An early biographer of Laura Secord, Emma A. Currie, claimed that James helped carry Major General Isaac Brock's body off the battlefield, however, this unlikely story does not appear in later biographies. Currie also related a story, attributed to James and Laura's grandson, that Laura encountered three American soldiers intending to club her wounded husband to death with their muskets. An American officer, Captain John E. Wool intervened, sent the three back across the river under guard, and ordered his men to carry James to his house in Queenston. This story has been discounted by later biographers as the Americans had surrendered hours before James was found.

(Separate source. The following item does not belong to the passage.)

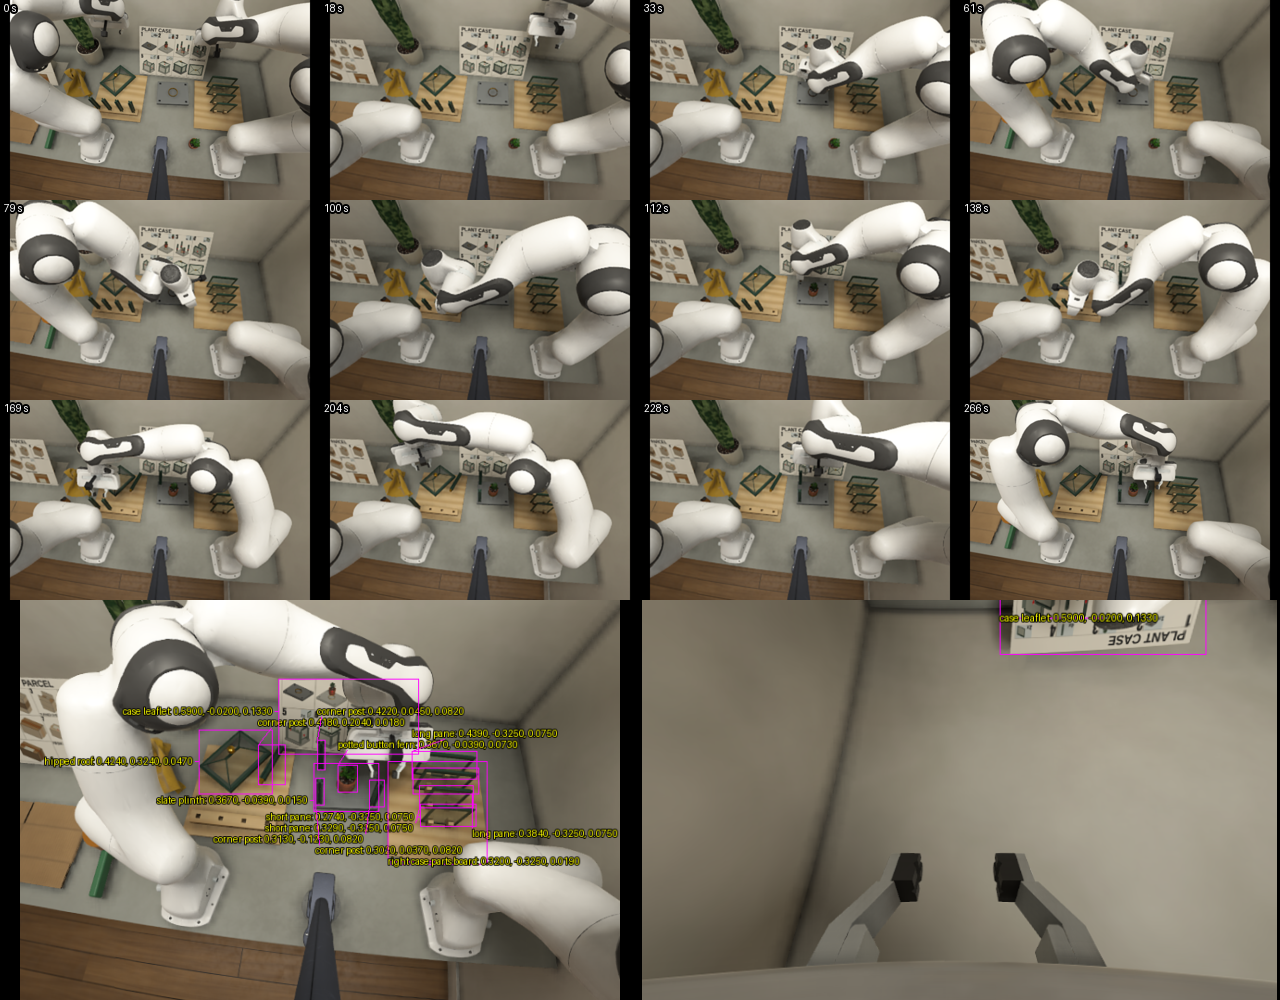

In May 1813, the Americans invaded again and for the next seven months occupied the west side of the Niagara River. James and Laura were forced to billet several American officers in their home. In the evening of June 21, either James or Laura overheard the officers discussing a planned attack on a British outpost commanded by Lieutenant James FitzGibbon. The next morning, Laura set out a 20 mi walk to warn the British. Two days later a large contingent of American soldiers commanded by Lieutenant Colonel Charles G. Boerstler were ambushed and defeated at the Battle of Beaver Dams by a force of Mohawk from Kahnawake and the Grand River, along with FitzGibbon's detachment of the 49th Regiment. Roughly 475 American soldiers were taken prisoner including their wounded commander.

== After the war ==
James and Laura struggled financially for many years after the war. His wounds were disabling and he never fully recovered. He needed a walking stick to move about and was no longer able to engage in physical labour.

In 1820, James was given a license to operate a quarry on the military reserve near Queenston, however, dressed stone was not in high demand. Three years later he was granted a pension of £18 a year for his wartime service. James claimed for property damages and losses during the war and was compensated £485. In a 1829 letter to Laura's sister he wrote: "With respect to our worldly affairs I am sorry to say we are not very prosperous. We make out to live and have clothing and food, but riches, my dear woman, it seem, is not for James Secord." In 1832, James successfully petitioned for a grant of land as he had been a captain in the 1st Lincoln before the war. James was appointed Registrar of the Niagara District Surrogate Court in 1828, and was made a Judge of the Surrogate Court a few years later. He resigned from this position in 1835 when he was appointed Collector of Customs at Chippawa. James and Laura turned over their Queenston home to their son Charles, and moved to the Customs House in Chippewa.

James died of a stroke on February 22, 1841 at the age of 67. He was survived by Laura and six of his seven children. Two more children had been born after the war, Laura Ann in 1815 and Hannah in 1817, but his daughter Appolonia had died in Queenston from typhus at the age of 18. James was buried in the Drummond Hill Cemetery, site of the 1814 Battle of Lundy's Lane.